Celgene Agrees to $55M Settlement in Price-Fixing Litigation
The drugmaker was accused of antitrust violations for allegedly interfering with development of generic versions of two of its drugs.
July 25, 2019 at 03:46 PM
4 minute read
The original version of this story was published on New Jersey Law Journal
Drugmaker Celgene has agreed to pay $55 million to settle a class action lawsuit accusing it of violating antitrust laws by interfering with the development of generic versions of two of its cancer drugs.
Plaintiffs in the class action, a group of labor unions and other end payers, moved Wednesday for preliminary approval of the settlement. The suit claimed Celgene repeatedly hiked the prices of its drugs Thalomid and Revlimid while pursuing an anti-competitive scheme against at least 11 makers of generic drugs. The settlement was reached after negotiations with mediator Jed Melnick of JAMS in New York.
Celgene charges up to $500 per capsule for the drugs, and has taken in $17.1 billion selling them from 2009 to 2013, the suit claimed.

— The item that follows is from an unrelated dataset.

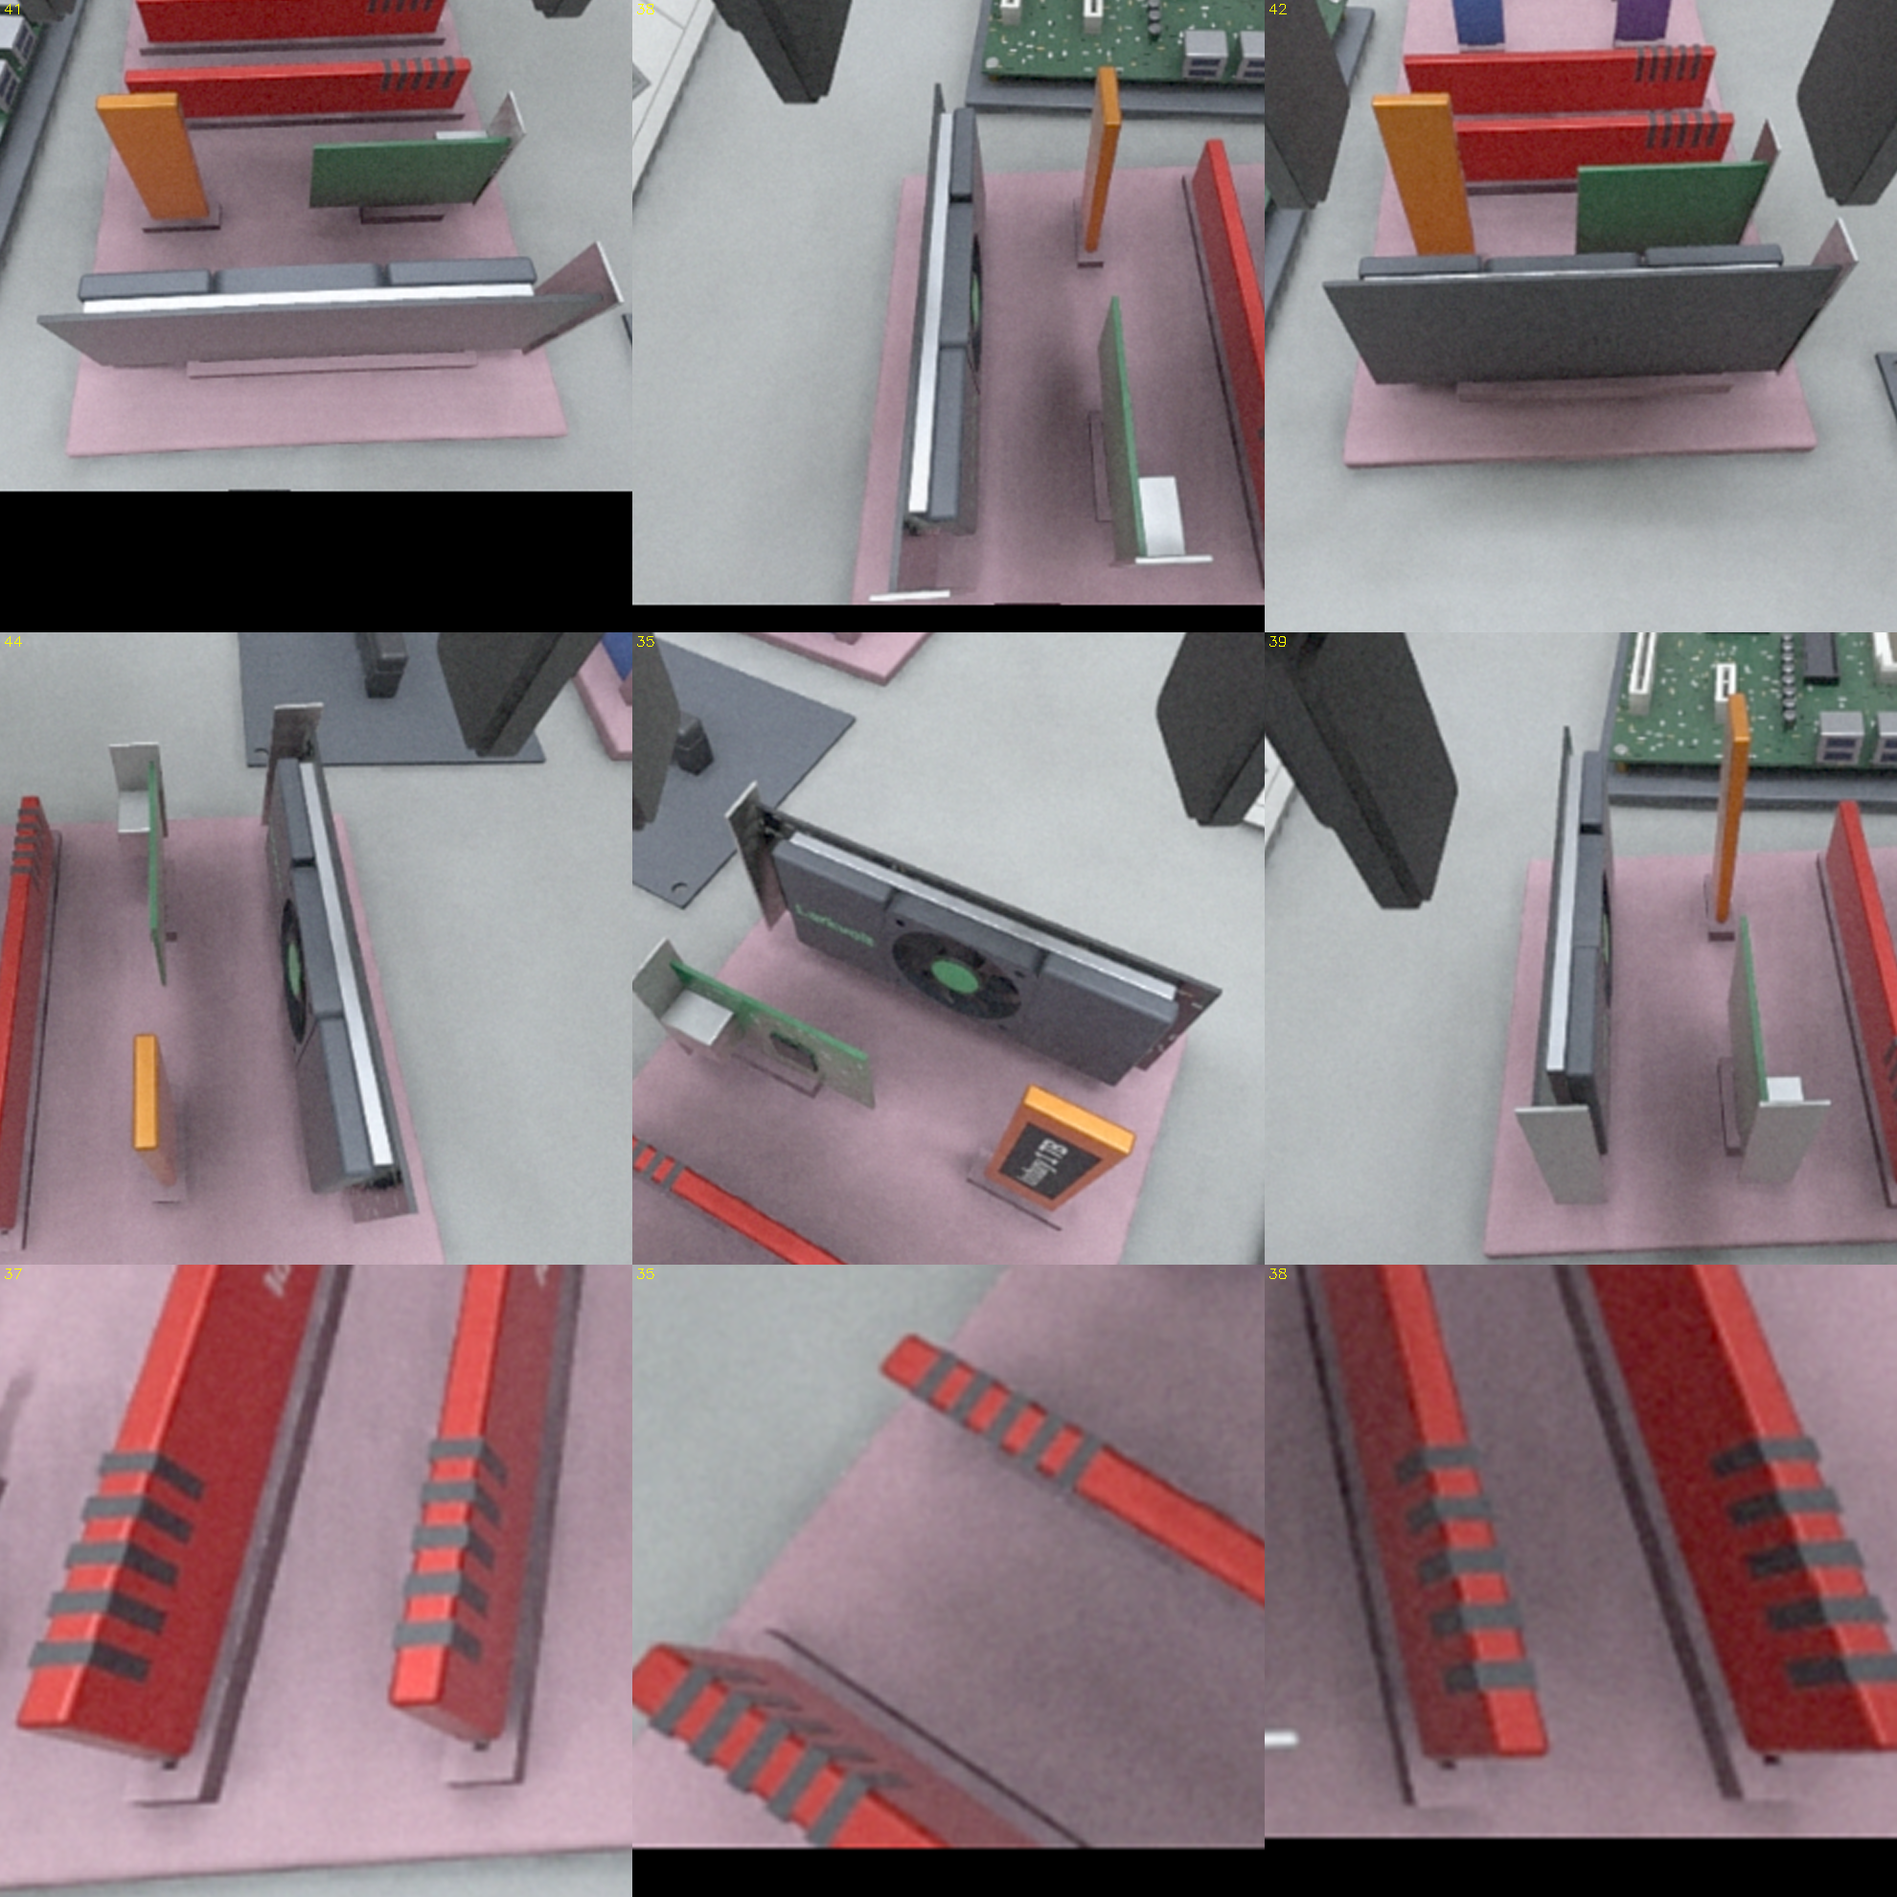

Celgene, based in Summit, is in the midst of a deal to be acquired by Bristol-Myers Squibb. The acquisition prompted a suit in Delaware Chancery Court last March by a Celgene investor who claimed the deal undervalued the company and its cancer therapies that are in the development pipeline. The stockholder class action suit claimed that Bristol-Myers was “taking advantage” of a temporary decline in Celgene’s stock price to offer investors an estimated $102 in total value for each share they own in Celgene. Bristol-Myers’ headquarters are in New York City.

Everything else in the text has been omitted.